By Kevin Allen, USA TODAY Sports
The latest proposal in the ongoing realignment discussions between the NHL and the NHL Players' Association includes a two-conference, four-division format that opens the door to the possibility of five teams from one division and three from another qualifying for the playoffs.
Neither the players' association nor the league's board of governors has approved the proposal, but a memo was sent to all NHL teams detailing a plan that would be highlighted by the Columbus Blue Jackets and Detroit Red Wings moving to the Eastern Conference and the Winnipeg Jets moving to the Western Conference. Winnipeg has been playing in the East's Southeast Division for two seasons because the franchise used to be located in Atlanta.
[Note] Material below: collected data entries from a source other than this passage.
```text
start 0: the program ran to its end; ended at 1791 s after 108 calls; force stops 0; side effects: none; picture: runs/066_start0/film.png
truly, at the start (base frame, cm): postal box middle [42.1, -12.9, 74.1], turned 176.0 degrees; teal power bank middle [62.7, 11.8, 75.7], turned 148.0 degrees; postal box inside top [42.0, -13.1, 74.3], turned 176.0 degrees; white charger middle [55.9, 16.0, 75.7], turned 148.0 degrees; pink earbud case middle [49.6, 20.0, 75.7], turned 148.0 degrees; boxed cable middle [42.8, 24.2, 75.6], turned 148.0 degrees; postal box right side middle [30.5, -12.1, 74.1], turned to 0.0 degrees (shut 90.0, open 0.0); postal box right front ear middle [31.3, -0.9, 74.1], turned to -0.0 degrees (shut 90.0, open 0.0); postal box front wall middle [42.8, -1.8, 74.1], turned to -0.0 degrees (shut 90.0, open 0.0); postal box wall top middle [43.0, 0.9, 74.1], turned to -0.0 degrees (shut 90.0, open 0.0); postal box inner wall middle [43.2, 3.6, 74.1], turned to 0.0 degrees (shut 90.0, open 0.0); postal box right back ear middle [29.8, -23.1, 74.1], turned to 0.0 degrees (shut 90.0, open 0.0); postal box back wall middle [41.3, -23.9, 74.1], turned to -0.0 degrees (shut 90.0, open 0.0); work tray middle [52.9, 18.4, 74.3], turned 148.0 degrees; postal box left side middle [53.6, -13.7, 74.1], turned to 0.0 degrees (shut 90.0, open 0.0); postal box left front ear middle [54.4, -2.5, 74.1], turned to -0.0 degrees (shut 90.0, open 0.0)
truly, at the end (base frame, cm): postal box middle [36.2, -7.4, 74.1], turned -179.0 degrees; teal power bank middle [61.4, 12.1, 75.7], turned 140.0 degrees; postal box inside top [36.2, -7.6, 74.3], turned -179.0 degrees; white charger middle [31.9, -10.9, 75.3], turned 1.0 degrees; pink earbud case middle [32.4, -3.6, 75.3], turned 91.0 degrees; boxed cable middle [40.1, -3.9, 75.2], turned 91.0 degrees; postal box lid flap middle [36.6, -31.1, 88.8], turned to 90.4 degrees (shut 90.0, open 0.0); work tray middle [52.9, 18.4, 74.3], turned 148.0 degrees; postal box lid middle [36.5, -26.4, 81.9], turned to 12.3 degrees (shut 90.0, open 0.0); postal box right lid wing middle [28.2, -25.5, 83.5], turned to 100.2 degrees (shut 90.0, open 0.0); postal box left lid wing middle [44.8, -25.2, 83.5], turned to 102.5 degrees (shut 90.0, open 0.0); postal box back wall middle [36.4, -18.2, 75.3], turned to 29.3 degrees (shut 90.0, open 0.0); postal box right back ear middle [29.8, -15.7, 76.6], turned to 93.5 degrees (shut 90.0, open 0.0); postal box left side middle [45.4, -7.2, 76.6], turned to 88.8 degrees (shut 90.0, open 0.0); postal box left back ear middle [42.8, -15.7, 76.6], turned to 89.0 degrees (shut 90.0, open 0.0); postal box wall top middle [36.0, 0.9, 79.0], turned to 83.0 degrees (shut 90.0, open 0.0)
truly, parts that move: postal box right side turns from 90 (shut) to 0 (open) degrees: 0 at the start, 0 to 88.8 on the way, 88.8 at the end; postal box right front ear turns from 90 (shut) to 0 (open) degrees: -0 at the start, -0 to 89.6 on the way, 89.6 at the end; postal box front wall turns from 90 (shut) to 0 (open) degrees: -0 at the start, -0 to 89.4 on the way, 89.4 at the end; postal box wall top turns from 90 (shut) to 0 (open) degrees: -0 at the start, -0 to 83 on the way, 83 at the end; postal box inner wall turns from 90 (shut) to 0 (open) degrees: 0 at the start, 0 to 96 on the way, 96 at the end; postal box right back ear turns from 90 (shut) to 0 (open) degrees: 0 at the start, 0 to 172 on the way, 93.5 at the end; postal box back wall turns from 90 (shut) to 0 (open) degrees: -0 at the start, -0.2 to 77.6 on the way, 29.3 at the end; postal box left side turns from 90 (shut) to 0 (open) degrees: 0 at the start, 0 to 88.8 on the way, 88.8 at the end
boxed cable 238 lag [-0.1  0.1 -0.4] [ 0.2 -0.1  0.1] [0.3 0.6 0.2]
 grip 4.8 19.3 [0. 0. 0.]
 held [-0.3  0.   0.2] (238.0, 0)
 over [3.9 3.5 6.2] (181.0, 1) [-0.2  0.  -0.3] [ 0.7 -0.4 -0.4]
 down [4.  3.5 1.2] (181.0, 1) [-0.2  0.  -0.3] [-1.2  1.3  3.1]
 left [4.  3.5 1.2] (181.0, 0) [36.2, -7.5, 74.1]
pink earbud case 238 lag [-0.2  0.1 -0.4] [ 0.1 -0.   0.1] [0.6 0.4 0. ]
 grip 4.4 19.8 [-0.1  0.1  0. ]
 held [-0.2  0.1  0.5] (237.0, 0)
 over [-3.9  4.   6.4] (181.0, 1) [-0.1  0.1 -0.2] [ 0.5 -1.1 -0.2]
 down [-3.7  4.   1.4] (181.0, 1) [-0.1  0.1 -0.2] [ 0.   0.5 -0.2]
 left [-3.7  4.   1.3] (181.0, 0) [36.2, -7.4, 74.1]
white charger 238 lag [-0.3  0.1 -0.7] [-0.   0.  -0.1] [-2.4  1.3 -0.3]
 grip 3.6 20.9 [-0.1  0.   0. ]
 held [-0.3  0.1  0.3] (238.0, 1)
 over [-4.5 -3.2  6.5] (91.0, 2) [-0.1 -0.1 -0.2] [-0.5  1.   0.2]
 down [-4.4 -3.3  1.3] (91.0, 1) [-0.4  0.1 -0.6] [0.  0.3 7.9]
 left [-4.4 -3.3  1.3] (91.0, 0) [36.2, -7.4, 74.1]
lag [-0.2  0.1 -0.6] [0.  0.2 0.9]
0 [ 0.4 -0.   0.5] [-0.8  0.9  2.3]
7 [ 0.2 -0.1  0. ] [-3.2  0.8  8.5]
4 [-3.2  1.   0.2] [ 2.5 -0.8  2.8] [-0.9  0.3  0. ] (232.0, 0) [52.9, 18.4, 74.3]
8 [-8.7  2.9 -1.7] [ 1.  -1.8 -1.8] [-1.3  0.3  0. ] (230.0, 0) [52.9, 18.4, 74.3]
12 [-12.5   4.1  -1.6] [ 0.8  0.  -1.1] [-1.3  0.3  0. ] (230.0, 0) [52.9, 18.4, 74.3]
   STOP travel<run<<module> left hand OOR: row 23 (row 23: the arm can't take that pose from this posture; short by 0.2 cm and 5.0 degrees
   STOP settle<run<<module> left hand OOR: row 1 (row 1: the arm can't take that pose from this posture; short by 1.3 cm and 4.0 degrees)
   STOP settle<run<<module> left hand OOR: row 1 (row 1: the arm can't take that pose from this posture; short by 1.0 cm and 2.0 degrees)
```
Under the tentative proposal for the Eastern Conference, Detroit would join the Boston Bruins, Buffalo Sabres, Montreal Canadiens, Toronto Maple Leafs, Florida Panthers, Tampa Bay Lightning and Ottawa Senators in the Central Division. Columbus would join the Carolina Hurricanes, Washington Capitals, Pittsburgh Penguins, New Jersey Devils, Philadelphia Flyers, New York Rangers and New York Islanders in the Atlantic.
Winnipeg would join the Chicago Blackhawks, Colorado Avalanche, Dallas Stars, Minnesota Wild, Nashville Predators and St. Louis Blues in the Midwest. That leaves the Anaheim Ducks, Los Angeles Kings, Phoenix Coyotes, San Jose Sharks, Calgary Flames, Edmonton Oilers and Vancouver Canucks in the Pacific.
If the proposal is approved by the NHLPA and board of governors, the top three finishers in each division would make the playoffs, along with the next best two records in the conference. What that means, for example, is that if the fifth-place team in the Central Division has a better record than the fourth-place team in the Atlantic, then the fifth-place Central team qualifies.
In the first round, the wild-card team with the fewest points would play the division winner with the most and the wild-card team with most would play the other division winner. And the second-ranked team in each division would play the third-ranked team in the other division.
The plan presented to teams also offers a schedule matrix that allows for each team to play every team in the other conference in a home-and-home series.
The plus of this plan is it places Winnipeg in the West where it belongs and lets Detroit and Columbus join other Eastern Time Zone teams.
The minus is the Eastern Conference has eight-team divisions and the Western Conference has seven-team divisions, and the idea that players wouldn't have an equal mathematical chance of making the playoffs is troublesome to the NHLPA.
The NHLPA raised that issue, plus concerns about travel, in December 2011, when the board of governors voted to go to a four-conference format that was different from this latest proposal.
A divisional-based playoff with an unequal number of teams is not unprecedented in NHL history. From 1981-82 to 1992-93, the NHL had four playoff qualifiers coming out of both five- and six-team divisions.
One reason why the NHLPA might be open to allowing the uneven numbers between the two conferences is that this might be the only way to get Columbus and Detroit in the East. The NHLPA is aware that players from both teams would like to move to the East to reduce their travel burden. Plus, the unbalanced conference could be fixed if the NHL expands to 32 teams, though there is no formal expansion plan.